Chapter 1. General Provisions of California Health And Safety Code >> Division 102. >> Part 1. >> Chapter 1.
Each live birth, fetal death, death, and marriage that
occurs in the state shall be registered as provided in this part on
the prescribed certificate forms. In addition, a report of every
judgment of dissolution of marriage, legal separation, or nullity
decree shall be filed with the State Registrar, as provided in this
part. All confidential information included in birth, fetal death,
death, and marriage certificates and reports of dissolution of
marriage, legal separation, or nullity that are required to be filed
by this part, shall be exempt from the California Public Records Act
contained in Chapter 3.5 (commencing with Section 6250) of Division 7
of Title 1 of the Government Code.
The department is charged with the uniform and thorough
enforcement of this part throughout the state, and may adopt
additional regulations for its enforcement.
The State Registrar shall adopt regulations specifying both
of the following:
(a) Procedures to assure the confidentiality of the confidential
portion of the certificate of live birth, specified in subdivision
(b) of Section 102425, and the medical and health report, specified
in Section 102445.
(b) Procedures regarding access to records required by this part.

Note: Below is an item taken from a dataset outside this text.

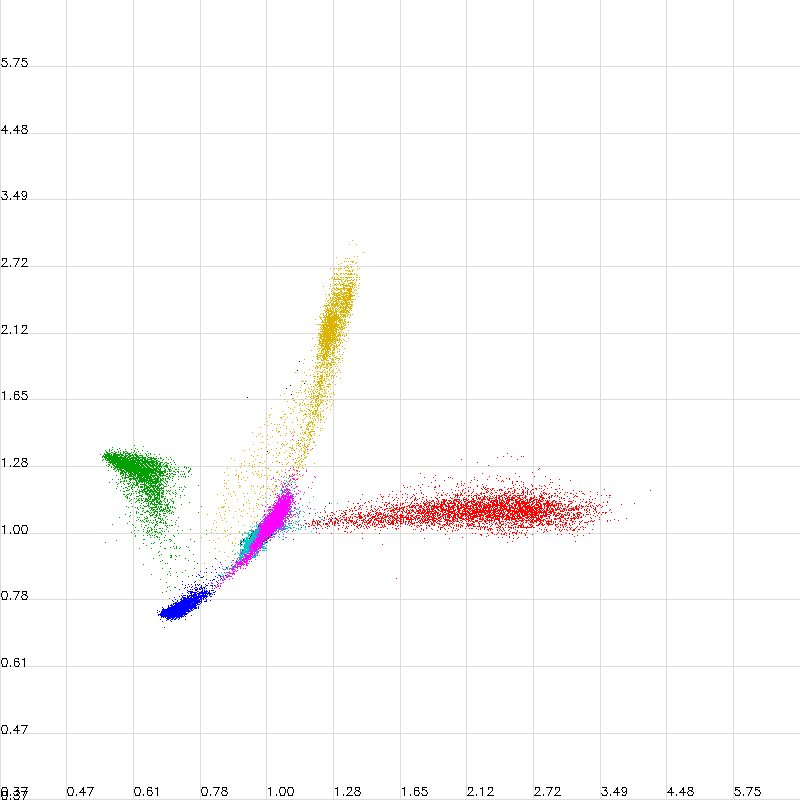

The department may make and enforce regulations for the
embalming, cremation, interment, disinterment and transportation of
the dead in matters relating to communicable diseases.
The State Registrar shall inform all local registrars which
diseases are to be considered infectious, contagious, or
communicable and dangerous to the public health, as decided by the
department, in order that when deaths occur in which the diseases are
involved, proper precautions may be taken to prevent their spread.
All certificates of live birth, fetal death, or death shall
be written legibly, in durable black ink, and a certificate is not
complete and correct that does not supply all of the items of
information called for, or satisfactorily account for their omission.
All marriage licenses shall be written legibly and shall be
photographically and micrographically reproducible. A marriage
license is not complete and correct that does not supply all of the
items of information called for, or satisfactorily account for their
omission.
(a) All physicians, informants, funeral directors, clergy,
or judges and all other persons having knowledge of the facts, shall
supply upon the prescribed forms any information that they possess
regarding any birth, fetal death, death, or marriage upon demand of
the state or local registrar.
(b) All physicians, informants, funeral directors, clergy, judges,
public employees, or other persons who supply upon prescribed forms
information that they possess regarding any birth, fetal death,
death, or marriage shall in no case use a derogatory, demeaning, or
colloquial racial or ethnic descriptor.
No alteration or change in any respect shall be made on any
marriage license or certificate after its acceptance for
registration by the local registrar, or on other records made in
pursuance of this part, except where supplemental information
required for statistical purposes is furnished.
Every person in charge of a hospital or other institution
to which persons are admitted for treatment or confinement shall make
a record of the personal, medical and other information for each
patient sufficient and adequate for the completion of a birth or
death certificate.
"Absence of conflicting information relative to parentage"
as used in Chapter 5 (commencing with Section 102625) or Chapter 11
(commencing with Section 103225) includes entries such as "unknown,"
"not given," "refused to state," or "obviously fictitious names."